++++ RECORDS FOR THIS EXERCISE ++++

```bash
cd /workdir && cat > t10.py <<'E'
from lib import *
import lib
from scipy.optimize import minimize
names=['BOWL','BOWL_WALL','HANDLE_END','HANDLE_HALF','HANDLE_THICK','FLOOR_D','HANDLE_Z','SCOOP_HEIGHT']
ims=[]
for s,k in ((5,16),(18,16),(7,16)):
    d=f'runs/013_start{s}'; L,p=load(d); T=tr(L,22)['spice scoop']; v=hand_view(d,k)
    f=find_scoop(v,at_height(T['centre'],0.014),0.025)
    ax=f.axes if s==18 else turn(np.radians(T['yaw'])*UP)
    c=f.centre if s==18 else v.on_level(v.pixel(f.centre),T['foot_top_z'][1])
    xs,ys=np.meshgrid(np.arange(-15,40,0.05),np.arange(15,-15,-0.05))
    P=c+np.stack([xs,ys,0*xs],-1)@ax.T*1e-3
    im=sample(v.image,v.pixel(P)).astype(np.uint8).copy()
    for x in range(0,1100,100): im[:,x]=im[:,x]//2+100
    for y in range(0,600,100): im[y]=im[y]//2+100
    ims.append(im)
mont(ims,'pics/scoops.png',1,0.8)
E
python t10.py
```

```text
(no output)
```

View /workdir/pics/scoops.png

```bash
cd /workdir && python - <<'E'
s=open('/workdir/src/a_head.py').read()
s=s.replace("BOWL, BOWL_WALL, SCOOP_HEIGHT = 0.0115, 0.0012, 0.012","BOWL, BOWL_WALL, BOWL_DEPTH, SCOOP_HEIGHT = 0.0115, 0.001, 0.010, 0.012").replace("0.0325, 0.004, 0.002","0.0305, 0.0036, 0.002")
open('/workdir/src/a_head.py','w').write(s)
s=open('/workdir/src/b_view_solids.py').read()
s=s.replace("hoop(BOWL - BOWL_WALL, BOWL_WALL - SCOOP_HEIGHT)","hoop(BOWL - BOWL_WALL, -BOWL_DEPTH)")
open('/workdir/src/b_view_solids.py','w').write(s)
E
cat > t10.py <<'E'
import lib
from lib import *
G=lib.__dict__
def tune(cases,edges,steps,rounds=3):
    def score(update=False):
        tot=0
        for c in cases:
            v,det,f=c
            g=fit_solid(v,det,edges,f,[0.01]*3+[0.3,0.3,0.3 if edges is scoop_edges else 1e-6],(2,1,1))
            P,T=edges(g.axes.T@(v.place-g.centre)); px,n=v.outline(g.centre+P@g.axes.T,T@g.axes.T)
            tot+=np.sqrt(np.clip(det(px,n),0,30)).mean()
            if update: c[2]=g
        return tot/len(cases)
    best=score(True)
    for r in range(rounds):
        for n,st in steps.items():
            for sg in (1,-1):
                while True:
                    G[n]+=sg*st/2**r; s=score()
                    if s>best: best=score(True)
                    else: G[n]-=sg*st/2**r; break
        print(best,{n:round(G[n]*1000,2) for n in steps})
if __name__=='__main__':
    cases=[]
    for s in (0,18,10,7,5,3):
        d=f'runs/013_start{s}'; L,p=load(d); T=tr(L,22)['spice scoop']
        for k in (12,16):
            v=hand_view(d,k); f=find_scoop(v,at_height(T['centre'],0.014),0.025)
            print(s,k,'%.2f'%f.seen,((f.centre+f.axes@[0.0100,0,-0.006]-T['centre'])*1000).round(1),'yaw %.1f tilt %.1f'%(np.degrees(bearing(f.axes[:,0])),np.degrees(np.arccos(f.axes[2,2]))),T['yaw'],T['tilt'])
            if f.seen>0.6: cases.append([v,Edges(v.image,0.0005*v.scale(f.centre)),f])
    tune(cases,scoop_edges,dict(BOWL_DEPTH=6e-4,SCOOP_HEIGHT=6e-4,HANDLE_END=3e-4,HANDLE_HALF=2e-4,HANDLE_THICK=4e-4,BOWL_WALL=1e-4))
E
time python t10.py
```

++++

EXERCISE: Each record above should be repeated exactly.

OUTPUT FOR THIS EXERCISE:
```bash
cd /workdir && cat > t10.py <<'E'
from lib import *
import lib
from scipy.optimize import minimize
names=['BOWL','BOWL_WALL','HANDLE_END','HANDLE_HALF','HANDLE_THICK','FLOOR_D','HANDLE_Z','SCOOP_HEIGHT']
ims=[]
for s,k in ((5,16),(18,16),(7,16)):
    d=f'runs/013_start{s}'; L,p=load(d); T=tr(L,22)['spice scoop']; v=hand_view(d,k)
    f=find_scoop(v,at_height(T['centre'],0.014),0.025)
    ax=f.axes if s==18 else turn(np.radians(T['yaw'])*UP)
    c=f.centre if s==18 else v.on_level(v.pixel(f.centre),T['foot_top_z'][1])
    xs,ys=np.meshgrid(np.arange(-15,40,0.05),np.arange(15,-15,-0.05))
    P=c+np.stack([xs,ys,0*xs],-1)@ax.T*1e-3
    im=sample(v.image,v.pixel(P)).astype(np.uint8).copy()
    for x in range(0,1100,100): im[:,x]=im[:,x]//2+100
    for y in range(0,600,100): im[y]=im[y]//2+100
    ims.append(im)
mont(ims,'pics/scoops.png',1,0.8)
E
python t10.py
```

```text
(no output)
```

View /workdir/pics/scoops.png

```bash
cd /workdir && python - <<'E'
s=open('/workdir/src/a_head.py').read()
s=s.replace("BOWL, BOWL_WALL, SCOOP_HEIGHT = 0.0115, 0.0012, 0.012","BOWL, BOWL_WALL, BOWL_DEPTH, SCOOP_HEIGHT = 0.0115, 0.001, 0.010, 0.012").replace("0.0325, 0.004, 0.002","0.0305, 0.0036, 0.002")
open('/workdir/src/a_head.py','w').write(s)
s=open('/workdir/src/b_view_solids.py').read()
s=s.replace("hoop(BOWL - BOWL_WALL, BOWL_WALL - SCOOP_HEIGHT)","hoop(BOWL - BOWL_WALL, -BOWL_DEPTH)")
open('/workdir/src/b_view_solids.py','w').write(s)
E
cat > t10.py <<'E'
import lib
from lib import *
G=lib.__dict__
def tune(cases,edges,steps,rounds=3):
    def score(update=False):
        tot=0
        for c in cases:
            v,det,f=c
            g=fit_solid(v,det,edges,f,[0.01]*3+[0.3,0.3,0.3 if edges is scoop_edges else 1e-6],(2,1,1))
            P,T=edges(g.axes.T@(v.place-g.centre)); px,n=v.outline(g.centre+P@g.axes.T,T@g.axes.T)
            tot+=np.sqrt(np.clip(det(px,n),0,30)).mean()
            if update: c[2]=g
        return tot/len(cases)
    best=score(True)
    for r in range(rounds):
        for n,st in steps.items():
            for sg in (1,-1):
                while True:
                    G[n]+=sg*st/2**r; s=score()
                    if s>best: best=score(True)
                    else: G[n]-=sg*st/2**r; break
        print(best,{n:round(G[n]*1000,2) for n in steps})
if __name__=='__main__':
    cases=[]
    for s in (0,18,10,7,5,3):
        d=f'runs/013_start{s}'; L,p=load(d); T=tr(L,22)['spice scoop']
        for k in (12,16):
            v=hand_view(d,k); f=find_scoop(v,at_height(T['centre'],0.014),0.025)
            print(s,k,'%.2f'%f.seen,((f.centre+f.axes@[0.0100,0,-0.006]-T['centre'])*1000).round(1),'yaw %.1f tilt %.1f'%(np.degrees(bearing(f.axes[:,0])),np.degrees(np.arccos(f.axes[2,2]))),T['yaw'],T['tilt'])
            if f.seen>0.6: cases.append([v,Edges(v.image,0.0005*v.scale(f.centre)),f])
    tune(cases,scoop_edges,dict(BOWL_DEPTH=6e-4,SCOOP_HEIGHT=6e-4,HANDLE_END=3e-4,HANDLE_HALF=2e-4,HANDLE_THICK=4e-4,BOWL_WALL=1e-4))
E
time python t10.py
```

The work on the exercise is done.